In one case, the victim reported being under duress from her immediate boss after being assaulted by a colleague at a social event. “They literally said to me, in a sort of sarcastic voice: ‘We all have to do our bit to stop the next Wayne Couzens.’ My jaw just hit the floor,” she says.

After she reported the assault, a more senior officer told her the case would not be pursued because she had been drinking and dancing with the perpetrator prior to the assault. “They pretty much blamed me for what he’d done,” she says.

In 2020, Laura*, 36, transferred forces and moved 200 miles to escape her officer ex. He had been controlling while they were together but, she says, his abuse escalated after their break-up: he filled up her phone with threatening and pleading voice notes and constantly posted items, including a knife, to her home. “Sometimes he was sitting on the step when I got back. I was scared every minute of every day,” she says.

She never officially reported his abuse, she says, because colleagues who knew about the behaviour downplayed it or emphasised what a good friend her ex-partner was.

“When I moved I felt like I could breathe again. It was like life was draining back into me,” she says. But two years later she received a late-night phone call from a withheld number – not, as Laura initially feared, from her former partner but from her former boss.

“[They] said: ‘We have to look like we’re rooting these guys out now’, since the Everard case. They said it was my duty to report his past behaviour, even though I explained it could trigger him again and possibly expose where I’d gone. They told me I ‘owed it to Sarah Everard’.”

Laura says she understands “in the abstract” that officers have a duty to report any crime they experience. “But on the other hand I have to look out for myself and my own safety - and I just didn’t trust that it would make anything better for me… It didn’t seem to me like much had actually changed internally, except that people talked more about looking like we were doing something [about violence against women].”

A few months later, having had no updates on her report, Laura began receiving threatening text messages from an unknown number that she believes belonged to her ex. She updated the complaint with her former force and received a holding email in response. Her new bosses were supportive, she says, but reluctant to interfere in another force’s investigation.

‘I hoped what happened to Sarah would lead to real change. I haven’t seen any evidence of that’

‘I hoped what happened to Sarah would lead to real change. I haven’t seen any evidence of that’

Jodie, police officer

Five years on from Everard’s murder and the promise of widespread reform, the women are pessimistic about how much has actually changed in policing. Three have since left the force, traumatised by their experiences and with little faith that they will ever see justice.

Harriet Wistrich, CEO of the Centre for Women’s Justice, which submitted a 2020 super-complaint into the issue of police-perpetrated abuse, said she was not surprised “that women are still being failed and victimised, as we are seeing these patterns persist despite all the reforms”. But, she said, it was “shocking they are using Sarah Everard’s name to justify their treatment of these women”.

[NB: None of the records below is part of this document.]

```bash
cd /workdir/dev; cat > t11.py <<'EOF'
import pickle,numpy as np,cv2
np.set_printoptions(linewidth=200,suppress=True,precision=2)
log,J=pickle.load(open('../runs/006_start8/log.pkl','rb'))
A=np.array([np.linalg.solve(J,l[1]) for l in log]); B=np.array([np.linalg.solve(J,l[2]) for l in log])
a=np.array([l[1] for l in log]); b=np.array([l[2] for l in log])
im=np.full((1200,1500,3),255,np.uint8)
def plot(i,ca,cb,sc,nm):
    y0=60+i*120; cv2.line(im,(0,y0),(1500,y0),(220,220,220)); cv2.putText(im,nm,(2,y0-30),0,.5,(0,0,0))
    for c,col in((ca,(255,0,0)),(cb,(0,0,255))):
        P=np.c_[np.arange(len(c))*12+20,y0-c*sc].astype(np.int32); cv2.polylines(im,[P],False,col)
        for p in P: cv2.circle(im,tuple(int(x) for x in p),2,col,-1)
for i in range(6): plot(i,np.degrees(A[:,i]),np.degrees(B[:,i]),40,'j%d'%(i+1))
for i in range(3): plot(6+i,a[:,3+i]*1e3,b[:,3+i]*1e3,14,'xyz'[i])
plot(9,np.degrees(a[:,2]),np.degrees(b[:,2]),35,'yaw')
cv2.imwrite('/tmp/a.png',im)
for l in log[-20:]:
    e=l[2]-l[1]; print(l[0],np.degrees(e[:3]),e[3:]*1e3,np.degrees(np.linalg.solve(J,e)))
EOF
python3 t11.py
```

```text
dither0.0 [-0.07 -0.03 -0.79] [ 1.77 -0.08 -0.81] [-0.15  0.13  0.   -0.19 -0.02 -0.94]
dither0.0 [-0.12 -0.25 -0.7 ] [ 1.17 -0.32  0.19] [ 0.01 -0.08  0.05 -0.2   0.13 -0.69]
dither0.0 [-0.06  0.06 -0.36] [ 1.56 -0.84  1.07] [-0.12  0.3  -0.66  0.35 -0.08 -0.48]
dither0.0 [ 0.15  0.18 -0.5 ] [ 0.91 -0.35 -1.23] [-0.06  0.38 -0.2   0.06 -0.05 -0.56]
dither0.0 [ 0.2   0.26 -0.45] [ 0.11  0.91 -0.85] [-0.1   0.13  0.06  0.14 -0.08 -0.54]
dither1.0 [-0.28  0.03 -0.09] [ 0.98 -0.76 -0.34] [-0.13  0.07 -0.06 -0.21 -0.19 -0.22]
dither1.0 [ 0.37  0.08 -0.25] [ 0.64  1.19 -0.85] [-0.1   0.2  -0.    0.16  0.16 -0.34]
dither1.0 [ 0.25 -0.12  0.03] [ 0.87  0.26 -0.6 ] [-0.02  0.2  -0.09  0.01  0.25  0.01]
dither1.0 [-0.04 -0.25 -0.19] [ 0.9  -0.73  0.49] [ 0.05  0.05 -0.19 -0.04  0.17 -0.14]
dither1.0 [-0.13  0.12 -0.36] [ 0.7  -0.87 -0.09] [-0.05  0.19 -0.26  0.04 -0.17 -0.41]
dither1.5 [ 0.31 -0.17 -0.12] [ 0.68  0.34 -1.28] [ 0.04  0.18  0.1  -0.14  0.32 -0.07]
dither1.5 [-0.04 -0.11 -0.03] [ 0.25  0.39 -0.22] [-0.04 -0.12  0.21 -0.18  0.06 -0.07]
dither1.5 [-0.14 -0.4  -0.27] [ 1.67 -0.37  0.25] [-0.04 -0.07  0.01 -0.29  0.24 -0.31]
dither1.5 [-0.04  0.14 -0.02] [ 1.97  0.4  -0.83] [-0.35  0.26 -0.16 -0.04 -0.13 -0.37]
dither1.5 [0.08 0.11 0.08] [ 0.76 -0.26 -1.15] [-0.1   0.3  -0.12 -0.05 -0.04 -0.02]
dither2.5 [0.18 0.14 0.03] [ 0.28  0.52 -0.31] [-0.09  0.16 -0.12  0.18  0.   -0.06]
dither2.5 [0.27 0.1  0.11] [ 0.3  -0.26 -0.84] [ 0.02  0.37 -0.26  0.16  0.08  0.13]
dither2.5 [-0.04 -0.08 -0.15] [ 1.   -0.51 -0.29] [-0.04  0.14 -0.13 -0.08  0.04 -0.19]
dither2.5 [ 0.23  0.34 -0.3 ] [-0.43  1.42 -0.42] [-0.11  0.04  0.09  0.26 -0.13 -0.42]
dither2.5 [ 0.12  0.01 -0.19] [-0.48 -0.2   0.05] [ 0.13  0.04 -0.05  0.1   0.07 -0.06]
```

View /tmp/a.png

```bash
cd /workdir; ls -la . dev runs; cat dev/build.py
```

A spokesperson for the NPCC told The Observer that while policing had taken “significant action” on misconduct, vetting and values, “we know there is more for us to do and further for us to go”.

As far as Jodie is aware, her former partner was never revetted – or at least she never saw him face any consequences for the allegations she made against him. She still works in policing, but the years since Everard’s murder have been some of the hardest of her career.

“It broke my heart what happened to Sarah,” she says. “I hoped it would lead to real change for victims like me who could relate to her. But I haven’t seen any evidence of that yet.”